Toward threading polyintercalators with programmed sequence specificity
Abstract
Synthetic molecules that can bind DNA in a sequence specific manner are
an interesting area of molecular recognition research with the potential to develop
new therapeutics. A novel class of polyintercalators, composed of 1,4,5,8-
naphthalene tetracarboxylic diimide (NDI) intercalating units connected via
peptide linkers, have been developed in the Iverson research group. A previous
combinatorial library screen identified two different bis-intercalators with altered
sequence specificity and subsequent structural studies revealed that these
molecules have a unique threading mode of polyintercalation, in which the tethering linker can be in either the major or minor groove, depending on the
peptide linker composition.
The peptide linkers are believed to play an important role in the
recognition of target sequences and several analogues were investigated using
DNase I footprinting experiments. These results showed that the position of a
lysine residue in the linker plays a crucial role in recognizing internal sequences
of 5’-GGNNCC-3’ on DNA. Among those derivatives, the parent compound
(1), H2N-Lys-NDI-Gly-Gly-Gly-Lys-NDI-Gly-OH, showed dramatic sequence
reading ability on 5’-GGNNCC-3’ sequences with the order of GGTACC >
GGCGCC > GGATCC ~ GGGCCC with Kd ~ 125 nM.

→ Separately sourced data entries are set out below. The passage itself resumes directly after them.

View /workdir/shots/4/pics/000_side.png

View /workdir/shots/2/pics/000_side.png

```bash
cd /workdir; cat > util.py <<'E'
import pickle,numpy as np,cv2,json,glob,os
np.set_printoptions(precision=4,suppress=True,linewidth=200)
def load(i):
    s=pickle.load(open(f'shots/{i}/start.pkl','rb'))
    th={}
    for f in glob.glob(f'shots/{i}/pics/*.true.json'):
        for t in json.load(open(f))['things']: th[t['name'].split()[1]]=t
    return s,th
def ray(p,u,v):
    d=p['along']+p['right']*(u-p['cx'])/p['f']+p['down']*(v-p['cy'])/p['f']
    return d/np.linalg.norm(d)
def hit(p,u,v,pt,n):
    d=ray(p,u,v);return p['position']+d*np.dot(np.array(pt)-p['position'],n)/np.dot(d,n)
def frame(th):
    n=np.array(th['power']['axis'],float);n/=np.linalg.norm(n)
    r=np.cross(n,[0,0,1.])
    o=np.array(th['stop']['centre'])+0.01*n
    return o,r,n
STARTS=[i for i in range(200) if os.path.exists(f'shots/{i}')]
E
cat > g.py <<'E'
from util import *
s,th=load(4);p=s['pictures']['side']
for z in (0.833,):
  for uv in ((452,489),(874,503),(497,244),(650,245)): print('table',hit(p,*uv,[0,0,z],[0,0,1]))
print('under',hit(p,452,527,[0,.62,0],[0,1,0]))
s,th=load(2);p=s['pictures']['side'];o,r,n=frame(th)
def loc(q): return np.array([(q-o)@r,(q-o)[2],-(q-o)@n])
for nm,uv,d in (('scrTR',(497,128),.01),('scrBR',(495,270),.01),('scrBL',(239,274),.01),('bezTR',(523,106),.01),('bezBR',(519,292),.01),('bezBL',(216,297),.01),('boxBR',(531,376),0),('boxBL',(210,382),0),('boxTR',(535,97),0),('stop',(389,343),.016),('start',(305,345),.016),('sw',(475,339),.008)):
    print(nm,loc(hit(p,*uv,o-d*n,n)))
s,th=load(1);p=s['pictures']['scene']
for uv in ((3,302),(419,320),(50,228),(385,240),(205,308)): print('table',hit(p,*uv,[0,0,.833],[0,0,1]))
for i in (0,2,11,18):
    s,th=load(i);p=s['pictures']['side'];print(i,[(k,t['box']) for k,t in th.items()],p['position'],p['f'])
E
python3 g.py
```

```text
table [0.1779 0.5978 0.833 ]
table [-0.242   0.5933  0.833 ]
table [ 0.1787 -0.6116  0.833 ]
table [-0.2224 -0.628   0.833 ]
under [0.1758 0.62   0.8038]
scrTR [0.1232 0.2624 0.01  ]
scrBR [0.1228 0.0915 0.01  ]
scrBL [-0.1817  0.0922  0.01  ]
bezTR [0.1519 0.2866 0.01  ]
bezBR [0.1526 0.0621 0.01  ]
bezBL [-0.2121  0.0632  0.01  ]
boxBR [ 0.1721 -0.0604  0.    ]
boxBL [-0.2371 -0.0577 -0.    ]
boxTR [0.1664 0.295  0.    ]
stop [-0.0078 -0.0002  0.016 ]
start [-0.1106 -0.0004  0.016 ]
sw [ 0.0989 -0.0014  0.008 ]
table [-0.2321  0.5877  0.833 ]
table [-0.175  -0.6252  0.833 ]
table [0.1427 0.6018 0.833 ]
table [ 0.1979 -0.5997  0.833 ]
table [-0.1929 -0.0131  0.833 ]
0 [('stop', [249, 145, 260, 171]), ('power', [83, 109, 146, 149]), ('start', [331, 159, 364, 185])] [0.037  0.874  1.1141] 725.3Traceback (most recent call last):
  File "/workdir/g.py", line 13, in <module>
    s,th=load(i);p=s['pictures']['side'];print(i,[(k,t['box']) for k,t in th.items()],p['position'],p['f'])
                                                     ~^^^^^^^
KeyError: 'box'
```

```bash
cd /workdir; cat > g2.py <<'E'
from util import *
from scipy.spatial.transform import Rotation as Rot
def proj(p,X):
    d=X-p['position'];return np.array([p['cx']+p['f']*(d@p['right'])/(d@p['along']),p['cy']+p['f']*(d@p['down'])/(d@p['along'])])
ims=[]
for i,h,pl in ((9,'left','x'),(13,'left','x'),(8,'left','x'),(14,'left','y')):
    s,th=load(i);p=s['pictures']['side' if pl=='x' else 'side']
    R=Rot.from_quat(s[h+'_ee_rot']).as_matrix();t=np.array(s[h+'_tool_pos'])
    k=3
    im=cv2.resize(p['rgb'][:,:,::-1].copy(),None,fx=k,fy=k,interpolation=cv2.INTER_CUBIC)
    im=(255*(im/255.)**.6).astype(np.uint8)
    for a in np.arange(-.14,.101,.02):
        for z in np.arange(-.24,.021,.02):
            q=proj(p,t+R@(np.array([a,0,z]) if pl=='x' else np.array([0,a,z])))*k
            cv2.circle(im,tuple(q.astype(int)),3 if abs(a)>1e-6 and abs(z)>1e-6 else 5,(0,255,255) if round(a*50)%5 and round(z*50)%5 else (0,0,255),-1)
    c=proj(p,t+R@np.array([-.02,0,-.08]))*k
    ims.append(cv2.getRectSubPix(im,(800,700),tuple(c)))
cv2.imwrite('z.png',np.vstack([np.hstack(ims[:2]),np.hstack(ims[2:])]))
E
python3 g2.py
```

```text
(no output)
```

The previous structural knowledge of the two different bis-intercalators (1,
and 1.2) served as binding modules that enabled us to design threading
polyintercalators with sequence specific contacts in both grooves. A trimer
(4.1), a hybrid molecule of the two bis-intercalator modules was designed to block
both grooves and its programmed sequence reading ability was proved in
footprinting experiments. As a parallel approach to achieve polyintercalation
with programmed sequences, a symmetric tetramer (5.1) that is a conjugate of two
identical bis-intercalator units (1.2) with flexible aliphatic chain linker was
designed. 1D 1
H-NMR titration experiment revealed that this compound binds
to a 14 bp DNA sequence d(GATAAGTACTTATC)2 with 1:1 stoichiometry.
2D 1
H-NMR studies combined with restrained molecular dynamics confirmed a threading binding mode in the three-dimensional structure of the DNA-ligand
complex in which β-alanine residues in one type of linker reside in the minor
groove as expected, while an adipic acid linker resides in the major groove also as
expected. This represents the first structural analysis of any DNA intercalating
molecules larger than a bis-intercalator and confirms that the sequence specific
binding of longer threading polyintercalators can be predicted from bisintercalator modules. These results will provide the molecular basis for the
DNA binding properties of a new generation of threading polyintercalators.